Note 9 – Agreement and Plan of Merger

 

On August 8, 2011, we entered into and agreement and plan of merger, or the “merger agreement”, by and among the Company, Proteus Energy Corporation, a Delaware corporation, and PEC Merger Sub, Inc., a Delaware corporation and a wholly owned subsidiary of the Company, pursuant to which Merger Sub will merge with and into Proteus the “merger”, resulting in Proteus becoming a wholly-owned subsidiary of the Company and resulting in a change of control of the Company and our board of directors.
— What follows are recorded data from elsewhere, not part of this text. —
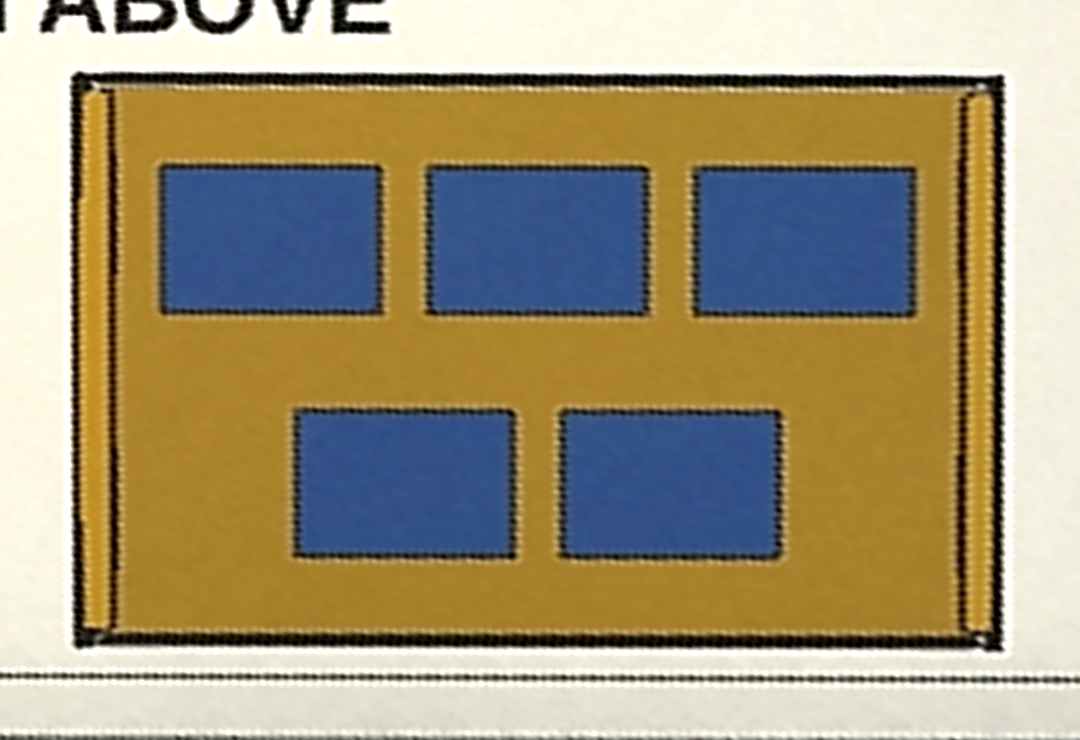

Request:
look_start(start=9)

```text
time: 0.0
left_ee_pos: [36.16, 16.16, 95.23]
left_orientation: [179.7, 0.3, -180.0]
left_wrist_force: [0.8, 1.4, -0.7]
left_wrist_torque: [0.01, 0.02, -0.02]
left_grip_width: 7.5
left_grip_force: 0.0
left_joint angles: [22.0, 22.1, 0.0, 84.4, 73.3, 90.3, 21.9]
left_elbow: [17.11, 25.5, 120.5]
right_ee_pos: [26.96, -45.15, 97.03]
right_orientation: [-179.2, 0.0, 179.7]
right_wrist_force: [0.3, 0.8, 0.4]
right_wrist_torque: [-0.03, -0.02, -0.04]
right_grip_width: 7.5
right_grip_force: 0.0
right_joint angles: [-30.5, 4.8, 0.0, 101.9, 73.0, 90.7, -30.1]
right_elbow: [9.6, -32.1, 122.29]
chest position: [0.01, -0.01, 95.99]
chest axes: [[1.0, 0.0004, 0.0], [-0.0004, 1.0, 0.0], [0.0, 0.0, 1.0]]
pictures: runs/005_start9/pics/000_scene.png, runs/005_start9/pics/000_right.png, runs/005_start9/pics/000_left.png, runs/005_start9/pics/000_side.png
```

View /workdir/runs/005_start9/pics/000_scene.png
The merger will be completed upon the Company’s receipt of a minimum of $2,000,000 in funds from the private placement of our common stock, as required by the merger agreement.

 

 

Pursuant to the terms of the merger agreement and upon the consummation of the merger (i) we will assume the operations of Proteus; (ii) each outstanding share of Proteus common stock, except those subject to appraisal rights or dissenters rights, as applicable, will be converted into the right to receive 1.74 shares of our common stock; provided that, no fraction of a share of our common stock will be issued by virtue of the merger; (iii) we will assume each outstanding option and warrant to purchase shares of Proteus common stock, whether vested or unvested that do not terminate or expire as of the effective time of the merger, and each such option and warrant will be exercisable (or will become exercisable in accordance with its terms) for that number of whole shares of our common stock equal to the product of the number of shares of Proteus common stock that were issuable upon exercise of such option or warrant, as the case may be, immediately prior to the completion of the merger multiplied by 1.74, rounded down to the nearest whole number of share, and the per share exercise price for the shares of our common stock issuable upon exercise of such assumed option or warrant, as the case may be, will be equal to the quotient determined by dividing (a) the exercise price per share of Proteus common stock at which such option or warrant, as the case may be, was exercisable immediately prior to the completion of the merger by (b) 1.74, rounded up to the nearest whole cent; and (iv) we will assume all outstanding convertible secured notes of Proteus with the original principal amount of $108,000 and each note will be convertible (or will become convertible in accordance with its terms) into our common stock. Immediately following the effective time of the merger, we expect that the security holders of Proteus will own or have the right to acquire approximately 79.0% of our common stock on a fully diluted basis (assuming we raise the minimum $2,000,000 in the private placement for our common stock prior to the completion of the merger as required by the merger agreement).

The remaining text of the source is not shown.